Cortical granule exocytosis in rWBP2NL and rWBP2 microinjected mouse oocytes that display pronuclear formation. The pronuclear development in each treatment group was evaluated through nuclear staining (DAPI). The cortical granule exocytosis reaction was assessed through staining with FITC conjugated LCA (FITC-LCA) and both DAPI and FITC-LCA staining were overlaid to show the correlating trends in staining patterns when oocytes were and were not activated (Merge).
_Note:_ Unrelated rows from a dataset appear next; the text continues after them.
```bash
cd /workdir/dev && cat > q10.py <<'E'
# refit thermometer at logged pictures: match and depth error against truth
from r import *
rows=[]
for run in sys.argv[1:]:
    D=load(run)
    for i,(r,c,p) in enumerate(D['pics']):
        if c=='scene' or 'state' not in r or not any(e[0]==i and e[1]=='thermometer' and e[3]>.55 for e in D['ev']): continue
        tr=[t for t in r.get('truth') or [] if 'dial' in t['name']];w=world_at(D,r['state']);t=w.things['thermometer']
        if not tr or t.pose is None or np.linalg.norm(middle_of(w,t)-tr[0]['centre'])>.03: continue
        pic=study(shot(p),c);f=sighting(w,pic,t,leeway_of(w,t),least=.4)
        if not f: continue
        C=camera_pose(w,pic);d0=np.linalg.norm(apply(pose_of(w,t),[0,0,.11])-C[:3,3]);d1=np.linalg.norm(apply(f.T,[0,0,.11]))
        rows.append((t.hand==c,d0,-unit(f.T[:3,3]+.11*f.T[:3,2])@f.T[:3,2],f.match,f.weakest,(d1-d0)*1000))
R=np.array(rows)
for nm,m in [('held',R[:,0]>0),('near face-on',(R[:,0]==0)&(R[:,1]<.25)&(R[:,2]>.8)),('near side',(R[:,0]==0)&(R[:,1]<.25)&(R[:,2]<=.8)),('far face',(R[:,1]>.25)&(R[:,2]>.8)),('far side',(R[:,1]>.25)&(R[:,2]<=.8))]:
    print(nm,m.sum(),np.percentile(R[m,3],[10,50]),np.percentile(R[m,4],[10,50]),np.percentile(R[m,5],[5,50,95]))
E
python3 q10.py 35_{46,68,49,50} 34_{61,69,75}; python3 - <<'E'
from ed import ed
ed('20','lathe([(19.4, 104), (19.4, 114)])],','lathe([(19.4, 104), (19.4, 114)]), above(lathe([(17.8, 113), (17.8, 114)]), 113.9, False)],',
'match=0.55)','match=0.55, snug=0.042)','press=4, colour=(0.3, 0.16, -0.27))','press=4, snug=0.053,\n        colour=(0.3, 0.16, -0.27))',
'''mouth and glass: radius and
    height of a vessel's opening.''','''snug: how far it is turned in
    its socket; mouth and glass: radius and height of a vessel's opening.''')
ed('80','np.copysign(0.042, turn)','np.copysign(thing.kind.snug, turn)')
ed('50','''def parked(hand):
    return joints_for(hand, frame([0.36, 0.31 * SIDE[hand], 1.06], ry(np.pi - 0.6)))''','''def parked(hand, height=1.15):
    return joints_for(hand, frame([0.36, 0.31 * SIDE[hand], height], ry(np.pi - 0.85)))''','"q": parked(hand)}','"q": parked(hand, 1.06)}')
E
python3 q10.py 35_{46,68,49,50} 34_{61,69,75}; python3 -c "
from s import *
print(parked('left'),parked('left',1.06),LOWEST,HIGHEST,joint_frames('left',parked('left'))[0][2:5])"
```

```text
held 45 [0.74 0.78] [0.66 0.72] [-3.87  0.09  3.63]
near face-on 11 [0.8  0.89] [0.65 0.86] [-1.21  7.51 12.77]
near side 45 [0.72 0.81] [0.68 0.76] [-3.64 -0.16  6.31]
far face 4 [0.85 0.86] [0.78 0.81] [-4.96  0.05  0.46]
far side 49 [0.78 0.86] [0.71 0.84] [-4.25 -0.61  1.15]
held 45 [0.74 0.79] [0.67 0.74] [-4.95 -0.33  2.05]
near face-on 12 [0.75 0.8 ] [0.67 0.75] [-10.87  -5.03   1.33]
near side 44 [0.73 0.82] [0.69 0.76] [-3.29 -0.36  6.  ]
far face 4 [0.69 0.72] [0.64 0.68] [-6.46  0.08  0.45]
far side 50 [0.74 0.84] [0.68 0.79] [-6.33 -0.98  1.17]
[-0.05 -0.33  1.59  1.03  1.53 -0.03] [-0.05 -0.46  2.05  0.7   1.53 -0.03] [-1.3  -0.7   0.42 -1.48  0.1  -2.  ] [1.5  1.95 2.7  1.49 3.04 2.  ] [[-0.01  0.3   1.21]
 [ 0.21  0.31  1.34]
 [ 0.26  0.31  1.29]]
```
Bar = 20 μm
Figure 11.
Figure 11.
Proposed two-factor mechanism of sperm-induced oocyte activation. The sperm oocyte-activating factor (SOAF) is released from the PAS region of the sperm head PT into the ooplasm upon sperm–oocyte fusion. The two candidate SOAF proteins, PLCZ1 and WBP2NL/WBP2 would facilitate the hydrolysis of PIP2 to IP3. Next, IP3 would bind to the IP3R receptor on the endoplasmic reticulum (ER), and trigger the release of Ca2+ from its stores, ultimately increasing the intracellular Ca2+ in the oocyte cytosol. This mechanism would be activated either directly, in the case of PLCZ1, or indirectly in the case of WBP2NL/WBP2. It is proposed that WBP2NL/WBP2 would bind to the ooplasmic WWI domain containing proteins to activate oocyte PLC Gamma (PLCG), catalyzing the hydrolysis of PIP2 to IP3. The increase in Ca2+ would result in the downstream activation of enzymes such as the calcium-calmodulin kinase (CAMK) and the anaphase promoting complex (APC) catalyzing the completion of oocyte meiosis and further, repetitive Ca2+-induced Ca2+ release (Ca2+ oscillations). Additionally, WBP2NL/WBP2 may aid in the regulation and/or activation of WWI domain containing proteins shown to have roles in the early stages of zygotic development after the initial activation of the oocyte. Specifically, WBP2/WBP2NL could serve as adaptors of yet to be identified transcription factors responsible for the minor zygotic genome activation, resulting in transcription of a small number of genes in the pronuclei, observed in mammalian zygotes.